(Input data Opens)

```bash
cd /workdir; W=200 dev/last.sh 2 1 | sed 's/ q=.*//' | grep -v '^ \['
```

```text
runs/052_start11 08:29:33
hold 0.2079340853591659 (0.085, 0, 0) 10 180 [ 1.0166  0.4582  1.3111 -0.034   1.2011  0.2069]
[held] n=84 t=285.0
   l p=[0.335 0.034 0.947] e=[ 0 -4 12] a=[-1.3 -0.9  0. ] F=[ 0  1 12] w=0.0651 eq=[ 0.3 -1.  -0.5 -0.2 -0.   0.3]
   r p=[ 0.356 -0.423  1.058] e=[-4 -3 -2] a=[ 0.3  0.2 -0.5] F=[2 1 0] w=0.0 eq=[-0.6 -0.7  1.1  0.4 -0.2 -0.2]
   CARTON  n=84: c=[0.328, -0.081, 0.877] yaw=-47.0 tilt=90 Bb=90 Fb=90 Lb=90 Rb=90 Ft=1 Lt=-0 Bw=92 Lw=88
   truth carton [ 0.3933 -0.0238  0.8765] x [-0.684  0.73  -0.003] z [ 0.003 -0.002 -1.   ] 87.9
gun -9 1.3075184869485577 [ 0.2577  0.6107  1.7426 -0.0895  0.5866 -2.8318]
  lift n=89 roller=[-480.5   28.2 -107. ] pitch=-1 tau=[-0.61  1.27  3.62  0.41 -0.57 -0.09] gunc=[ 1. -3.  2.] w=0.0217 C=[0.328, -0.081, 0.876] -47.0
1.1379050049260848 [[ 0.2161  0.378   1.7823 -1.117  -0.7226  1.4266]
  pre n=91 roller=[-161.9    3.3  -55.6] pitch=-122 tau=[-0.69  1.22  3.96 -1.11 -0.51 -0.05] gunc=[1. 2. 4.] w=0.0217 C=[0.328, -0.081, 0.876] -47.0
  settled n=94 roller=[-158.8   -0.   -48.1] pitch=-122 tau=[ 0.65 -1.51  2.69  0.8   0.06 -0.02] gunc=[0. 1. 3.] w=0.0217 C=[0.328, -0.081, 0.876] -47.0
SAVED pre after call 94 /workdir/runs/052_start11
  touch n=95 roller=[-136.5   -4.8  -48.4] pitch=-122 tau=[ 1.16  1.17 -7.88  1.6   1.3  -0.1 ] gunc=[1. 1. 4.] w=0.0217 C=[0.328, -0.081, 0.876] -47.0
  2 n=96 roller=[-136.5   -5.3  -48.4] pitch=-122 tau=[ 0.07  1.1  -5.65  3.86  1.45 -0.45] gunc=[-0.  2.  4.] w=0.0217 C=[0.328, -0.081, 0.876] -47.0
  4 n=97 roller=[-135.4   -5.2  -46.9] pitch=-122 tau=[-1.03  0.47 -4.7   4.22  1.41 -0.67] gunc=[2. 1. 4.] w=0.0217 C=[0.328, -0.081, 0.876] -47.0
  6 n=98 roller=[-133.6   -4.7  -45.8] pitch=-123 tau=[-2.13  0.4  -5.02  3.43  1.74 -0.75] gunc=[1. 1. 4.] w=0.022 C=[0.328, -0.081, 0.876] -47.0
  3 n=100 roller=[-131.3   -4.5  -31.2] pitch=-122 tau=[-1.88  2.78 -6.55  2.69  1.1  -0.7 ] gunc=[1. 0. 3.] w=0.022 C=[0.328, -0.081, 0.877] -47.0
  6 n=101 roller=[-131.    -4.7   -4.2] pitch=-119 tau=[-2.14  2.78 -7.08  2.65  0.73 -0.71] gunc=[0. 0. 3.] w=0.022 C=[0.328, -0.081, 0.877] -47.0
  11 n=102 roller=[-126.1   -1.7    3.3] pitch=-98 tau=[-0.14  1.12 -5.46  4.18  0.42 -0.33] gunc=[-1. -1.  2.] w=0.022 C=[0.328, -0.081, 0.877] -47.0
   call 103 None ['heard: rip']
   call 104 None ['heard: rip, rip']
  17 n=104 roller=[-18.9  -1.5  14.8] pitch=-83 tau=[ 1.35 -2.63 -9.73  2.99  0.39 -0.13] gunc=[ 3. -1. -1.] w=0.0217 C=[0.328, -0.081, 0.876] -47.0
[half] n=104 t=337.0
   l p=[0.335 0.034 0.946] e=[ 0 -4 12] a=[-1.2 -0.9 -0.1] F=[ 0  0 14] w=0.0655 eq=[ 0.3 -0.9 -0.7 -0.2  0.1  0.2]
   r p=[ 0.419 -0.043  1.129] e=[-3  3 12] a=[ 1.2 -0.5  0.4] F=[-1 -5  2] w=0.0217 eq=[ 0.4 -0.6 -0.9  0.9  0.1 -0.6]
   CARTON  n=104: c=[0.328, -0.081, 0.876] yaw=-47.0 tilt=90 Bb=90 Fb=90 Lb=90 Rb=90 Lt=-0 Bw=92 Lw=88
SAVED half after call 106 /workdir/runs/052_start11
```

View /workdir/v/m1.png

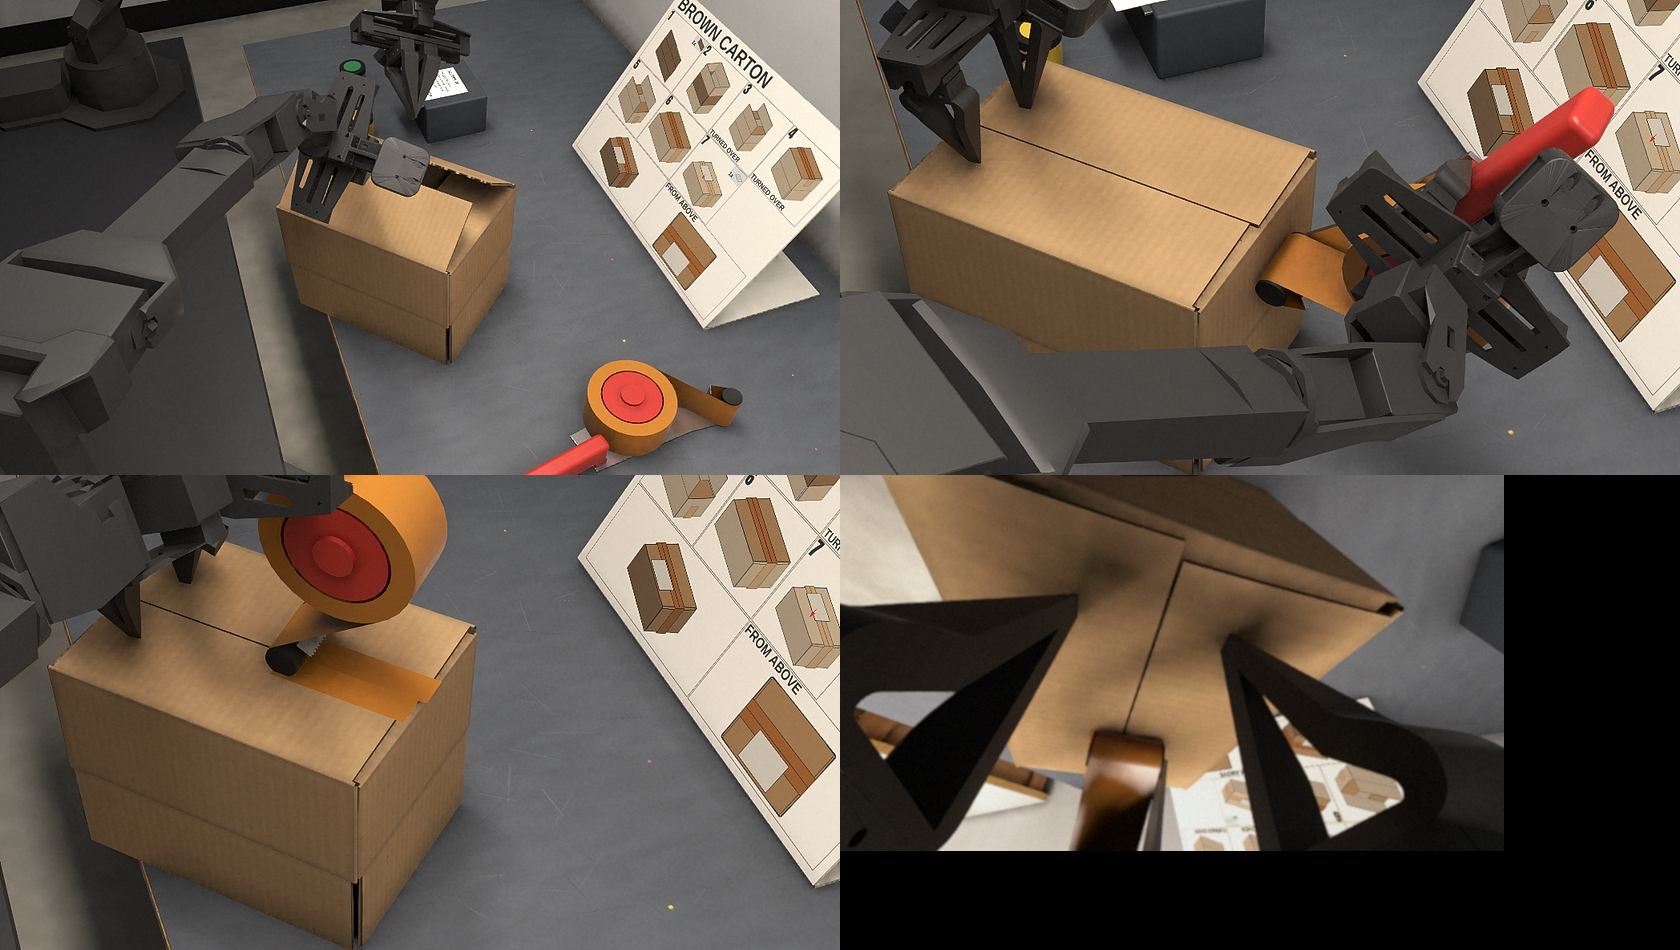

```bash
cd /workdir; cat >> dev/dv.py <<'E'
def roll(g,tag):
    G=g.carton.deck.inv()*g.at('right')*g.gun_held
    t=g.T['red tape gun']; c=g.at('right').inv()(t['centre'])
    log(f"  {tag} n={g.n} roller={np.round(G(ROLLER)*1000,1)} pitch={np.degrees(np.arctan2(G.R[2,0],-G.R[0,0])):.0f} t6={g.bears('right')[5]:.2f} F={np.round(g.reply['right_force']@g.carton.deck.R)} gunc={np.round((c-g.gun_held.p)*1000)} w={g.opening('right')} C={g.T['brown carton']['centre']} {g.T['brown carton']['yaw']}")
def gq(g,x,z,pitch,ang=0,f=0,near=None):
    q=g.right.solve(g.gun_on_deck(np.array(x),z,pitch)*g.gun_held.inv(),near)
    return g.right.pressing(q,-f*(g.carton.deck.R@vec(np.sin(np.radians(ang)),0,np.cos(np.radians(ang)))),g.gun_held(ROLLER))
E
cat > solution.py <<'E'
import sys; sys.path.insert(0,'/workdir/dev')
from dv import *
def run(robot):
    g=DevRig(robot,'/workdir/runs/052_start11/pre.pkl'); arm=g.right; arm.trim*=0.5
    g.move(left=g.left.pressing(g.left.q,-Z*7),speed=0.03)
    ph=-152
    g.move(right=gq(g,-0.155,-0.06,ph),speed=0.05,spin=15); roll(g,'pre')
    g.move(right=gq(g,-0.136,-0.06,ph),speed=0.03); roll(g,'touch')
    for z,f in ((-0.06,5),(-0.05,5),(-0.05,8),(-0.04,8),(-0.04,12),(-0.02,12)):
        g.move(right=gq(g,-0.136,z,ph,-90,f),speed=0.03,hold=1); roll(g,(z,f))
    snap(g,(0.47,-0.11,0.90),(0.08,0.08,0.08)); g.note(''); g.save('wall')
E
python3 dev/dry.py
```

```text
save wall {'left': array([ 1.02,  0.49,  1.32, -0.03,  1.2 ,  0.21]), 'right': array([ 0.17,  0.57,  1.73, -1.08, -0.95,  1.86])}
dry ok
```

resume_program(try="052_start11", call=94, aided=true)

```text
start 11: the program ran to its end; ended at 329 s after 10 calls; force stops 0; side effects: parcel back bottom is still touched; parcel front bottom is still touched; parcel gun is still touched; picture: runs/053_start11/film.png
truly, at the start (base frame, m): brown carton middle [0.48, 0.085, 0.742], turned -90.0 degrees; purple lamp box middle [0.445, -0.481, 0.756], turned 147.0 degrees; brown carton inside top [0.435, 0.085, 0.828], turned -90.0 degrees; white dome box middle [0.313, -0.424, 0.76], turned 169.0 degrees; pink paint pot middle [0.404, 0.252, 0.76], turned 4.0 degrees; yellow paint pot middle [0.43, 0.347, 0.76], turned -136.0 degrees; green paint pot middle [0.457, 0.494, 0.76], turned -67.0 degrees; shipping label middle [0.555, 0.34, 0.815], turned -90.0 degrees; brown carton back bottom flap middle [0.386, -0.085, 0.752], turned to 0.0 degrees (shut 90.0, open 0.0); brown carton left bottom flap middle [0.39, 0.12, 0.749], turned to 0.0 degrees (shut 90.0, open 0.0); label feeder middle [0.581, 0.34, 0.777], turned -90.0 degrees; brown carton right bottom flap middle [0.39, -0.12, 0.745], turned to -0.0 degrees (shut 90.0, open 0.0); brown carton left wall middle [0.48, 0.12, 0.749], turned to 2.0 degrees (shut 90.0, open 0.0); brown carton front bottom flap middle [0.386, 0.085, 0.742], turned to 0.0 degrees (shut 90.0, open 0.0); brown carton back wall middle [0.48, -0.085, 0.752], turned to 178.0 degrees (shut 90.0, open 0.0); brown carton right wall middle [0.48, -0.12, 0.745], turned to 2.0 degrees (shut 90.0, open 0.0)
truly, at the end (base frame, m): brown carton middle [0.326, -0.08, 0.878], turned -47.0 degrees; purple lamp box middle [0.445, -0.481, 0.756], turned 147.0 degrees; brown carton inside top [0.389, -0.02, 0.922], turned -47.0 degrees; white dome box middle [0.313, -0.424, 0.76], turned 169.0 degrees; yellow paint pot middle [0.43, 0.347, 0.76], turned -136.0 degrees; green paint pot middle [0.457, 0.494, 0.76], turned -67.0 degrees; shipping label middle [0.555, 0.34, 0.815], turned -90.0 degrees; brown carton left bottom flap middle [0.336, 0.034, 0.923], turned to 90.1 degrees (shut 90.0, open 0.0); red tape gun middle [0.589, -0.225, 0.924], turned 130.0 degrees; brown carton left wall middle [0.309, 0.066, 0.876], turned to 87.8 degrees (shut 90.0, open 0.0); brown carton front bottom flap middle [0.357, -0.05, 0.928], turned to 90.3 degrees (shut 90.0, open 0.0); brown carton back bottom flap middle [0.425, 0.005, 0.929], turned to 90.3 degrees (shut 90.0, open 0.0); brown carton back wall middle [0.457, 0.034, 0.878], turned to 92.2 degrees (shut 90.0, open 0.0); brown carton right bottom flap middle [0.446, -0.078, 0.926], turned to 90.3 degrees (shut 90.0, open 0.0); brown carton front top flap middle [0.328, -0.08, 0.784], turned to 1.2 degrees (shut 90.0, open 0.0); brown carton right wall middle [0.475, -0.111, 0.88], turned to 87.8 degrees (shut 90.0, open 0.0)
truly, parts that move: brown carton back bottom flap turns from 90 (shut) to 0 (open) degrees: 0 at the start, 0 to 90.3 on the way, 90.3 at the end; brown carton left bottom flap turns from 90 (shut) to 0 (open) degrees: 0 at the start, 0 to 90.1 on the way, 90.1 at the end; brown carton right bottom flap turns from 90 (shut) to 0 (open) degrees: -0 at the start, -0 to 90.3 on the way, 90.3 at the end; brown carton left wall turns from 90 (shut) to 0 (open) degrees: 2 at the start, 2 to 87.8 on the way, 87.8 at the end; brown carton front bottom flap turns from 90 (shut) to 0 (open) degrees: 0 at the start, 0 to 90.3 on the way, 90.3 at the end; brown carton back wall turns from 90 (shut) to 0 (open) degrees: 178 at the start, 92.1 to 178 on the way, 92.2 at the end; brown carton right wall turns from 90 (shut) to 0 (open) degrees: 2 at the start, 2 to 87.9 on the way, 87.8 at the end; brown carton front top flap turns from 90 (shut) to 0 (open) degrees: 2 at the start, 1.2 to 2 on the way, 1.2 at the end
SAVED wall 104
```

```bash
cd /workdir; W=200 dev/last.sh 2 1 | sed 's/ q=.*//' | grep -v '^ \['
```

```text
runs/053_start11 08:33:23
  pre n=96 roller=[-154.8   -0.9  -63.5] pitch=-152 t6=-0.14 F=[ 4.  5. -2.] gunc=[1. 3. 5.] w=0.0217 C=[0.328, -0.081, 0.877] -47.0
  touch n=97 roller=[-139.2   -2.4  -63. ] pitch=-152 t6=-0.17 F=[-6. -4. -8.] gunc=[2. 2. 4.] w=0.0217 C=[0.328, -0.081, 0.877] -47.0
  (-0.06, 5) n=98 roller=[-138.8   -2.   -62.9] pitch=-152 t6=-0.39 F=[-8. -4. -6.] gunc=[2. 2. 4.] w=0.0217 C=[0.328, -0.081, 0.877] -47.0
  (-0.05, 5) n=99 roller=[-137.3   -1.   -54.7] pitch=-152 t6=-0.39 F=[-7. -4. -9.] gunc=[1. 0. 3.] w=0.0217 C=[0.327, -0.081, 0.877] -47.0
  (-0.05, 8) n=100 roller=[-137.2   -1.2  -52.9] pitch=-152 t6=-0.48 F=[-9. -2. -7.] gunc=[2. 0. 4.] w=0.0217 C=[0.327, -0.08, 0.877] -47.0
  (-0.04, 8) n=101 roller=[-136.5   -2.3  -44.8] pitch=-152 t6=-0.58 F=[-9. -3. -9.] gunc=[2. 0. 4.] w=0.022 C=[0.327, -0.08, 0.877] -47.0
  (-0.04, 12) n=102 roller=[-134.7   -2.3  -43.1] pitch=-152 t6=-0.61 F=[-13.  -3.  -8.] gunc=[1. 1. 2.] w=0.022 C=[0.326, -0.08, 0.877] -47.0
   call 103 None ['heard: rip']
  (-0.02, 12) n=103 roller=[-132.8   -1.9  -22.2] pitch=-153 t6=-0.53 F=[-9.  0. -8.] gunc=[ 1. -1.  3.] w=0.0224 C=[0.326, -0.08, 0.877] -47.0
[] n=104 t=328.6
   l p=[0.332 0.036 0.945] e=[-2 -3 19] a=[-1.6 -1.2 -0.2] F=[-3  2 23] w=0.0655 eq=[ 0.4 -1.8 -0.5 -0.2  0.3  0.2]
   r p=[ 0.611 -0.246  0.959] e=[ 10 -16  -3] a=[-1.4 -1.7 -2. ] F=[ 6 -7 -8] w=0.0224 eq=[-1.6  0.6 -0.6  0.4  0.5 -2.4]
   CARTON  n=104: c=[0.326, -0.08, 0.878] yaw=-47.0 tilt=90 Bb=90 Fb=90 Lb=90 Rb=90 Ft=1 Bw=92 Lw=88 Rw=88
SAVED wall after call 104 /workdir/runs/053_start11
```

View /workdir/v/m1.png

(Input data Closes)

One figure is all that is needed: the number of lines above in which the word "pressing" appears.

2